Catatan KH Athian Ali M Da’i, Lc, MA*
SALAM-ONLINE.COM: Di dalam diri setiap manusia terdapat segumpal darah. Jika ia baik maka akan baiklah seluruh tubuhnya. Sebaliknya jika ia buruk maka akan buruk pula seluruh tubuhnya. Segumpal darah yang dimaksud itu adalah “qalbu” (Al-Hadist).
“Qalbu” atau juga terkadang disebut dengan “jiwa” atau “ruh”, atau “hati nurani” adalah hakikat jati diri dari manusia. Dialah yang menggerakkan akal, seluruh indera dan anggota tubuh sesuai dengan peran dan fungsi dari masing-masing untuk berbuat “Taqwa” atau “Fujuur”, baik atau tidak baik (QS Asy-Syams: 7-10).
Setiap kali ruh menginstruksikan anggota tubuh berbuat maksiat dan kemungkaran maka akan ada “nuktoh” (titik) hitam di dalam qalbu. Jika nuktoh itu sudah sangat banyak dan meliputi qalbu, maka Al-Qur’an menyebutnya dengan “Ŕoona” (QS Al-Muthaffifiin: 14).
Dalam kondisi seperti itu akan sulit sekali sinar hidayah menembus dan meneranginya. Ia bahkan cenderung akan “keras membatu” (QS Al-Baqarah: 74), membuat hati nurani mati sehingga tidak mampu lagi menerima hidayah untuk menggerakkan kebaikan.
Ketika hati nurani sudah mati, nilai kemanusiaan pun akan merosot ke tingkat “Asfala saafiliin”—serendah-rendahnya (QS At-Tiin: 5). Yang kemudian berkuasa di dalam hati adalah kecenderungan “Fujuur” (QS Asy Sams: 7-8) dalam wujud sifat syaitani atau hewani. Tak ubahnya binatang, bahkan jauh lebih rendah dan hina dari binatang (QS Al-A’raaf: 179).
Di dunia binatang misalnya, kita tidak akan pernah menjumpai sekelompok singa yang menyusun kekuatan angkatan bersenjata untuk menaklukkan dan menjajah kelompok singa yang lain.
Tidak akan pernah kita menemukan seekor anjing yang berupaya memperbudak anjing yang lain. Tidak akan pernah kita menyaksikan seekor katak yang berusaha menutup mulut-mulut katak yang lain dengan tidak memberikan sedikit pun hak untuk bersuara.

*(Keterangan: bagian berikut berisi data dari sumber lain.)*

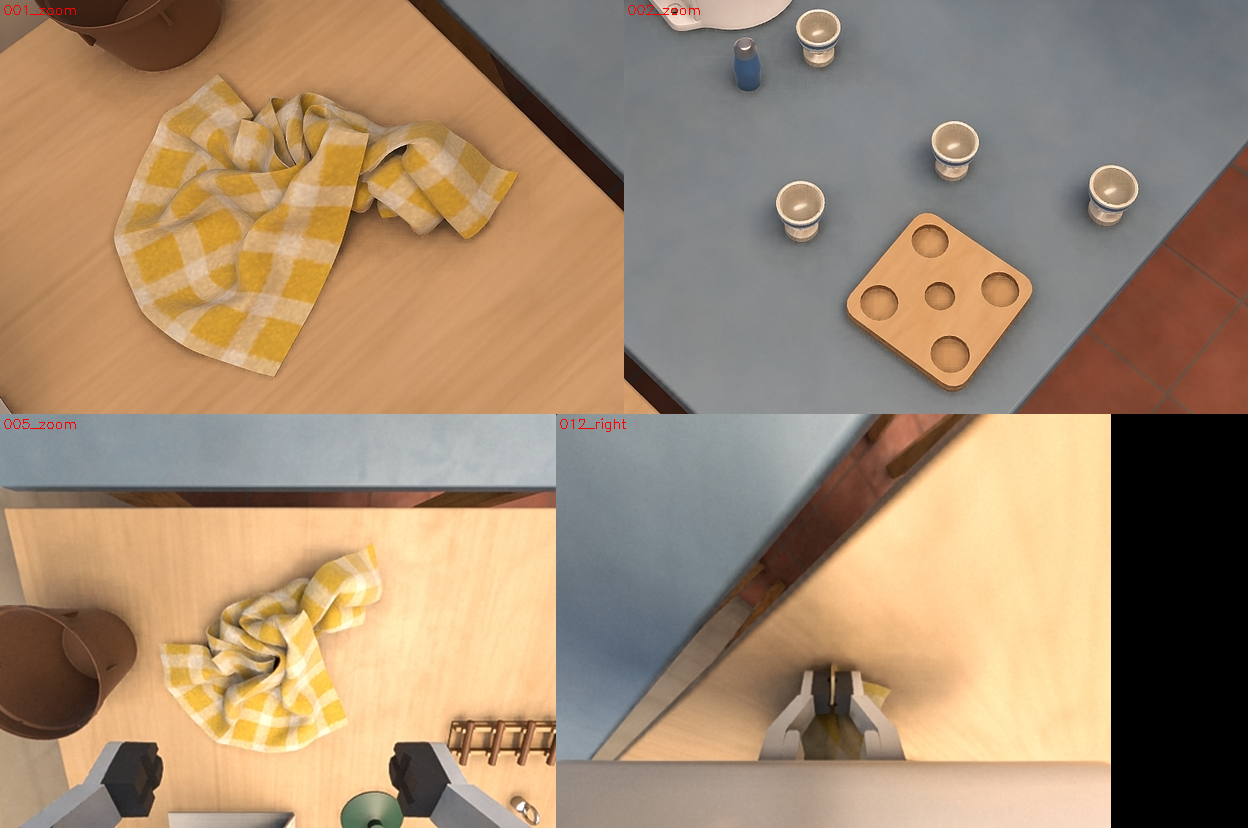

Yang pasti, korban manusia oleh binatang buas sejak manusia dan binatang diciptakan, jumlahnya relatif sedikit sekali dibanding korban kebuasan manusia atas manusia.
Matinya hati nurani akan membuat diri seseorang menjadi “tuli, bisu dan buta” (QS Al-Baqarah: 18, 171).
“Tuli” untuk mendengar kebenaran serta tuntutan, jeritan dan pekikan dari orang-orang yang terzalimi. “Bisu” untuk menyatakan mana yang hak dan mana yang batil. “Buta” untuk melihat segala fakta yang diakibatkan oleh kezaliman yang dilakukannya.
Semakin Jauh manusia meninggalkan syariat Allah, maka akan semakin jauh pula manusia kehilangan “kemanusiaan”-nya.
Ketika manusia sudah menjadikan nafsu sebagai Tuhan (QS Al-Furqaan: 43, Al Jaatsiah: 23), maka ia pun siap menghalalkan segala cara dengan memutarbalikkan fakta yang ada. Yang hak dikatakan batil dan yang batil dikatakan hak. Siap mengorbankan hak orang lain, bahkan nyawa manusia!
Sulit terbayangkan, bagaimana akan tercipta suasana yang tenteram dan bahagia dalam kehidupan bermasyarakat dan bernegara, manakala mereka yang berkuasa adalah manusia-manusia yang sudah mati hati nuraninya!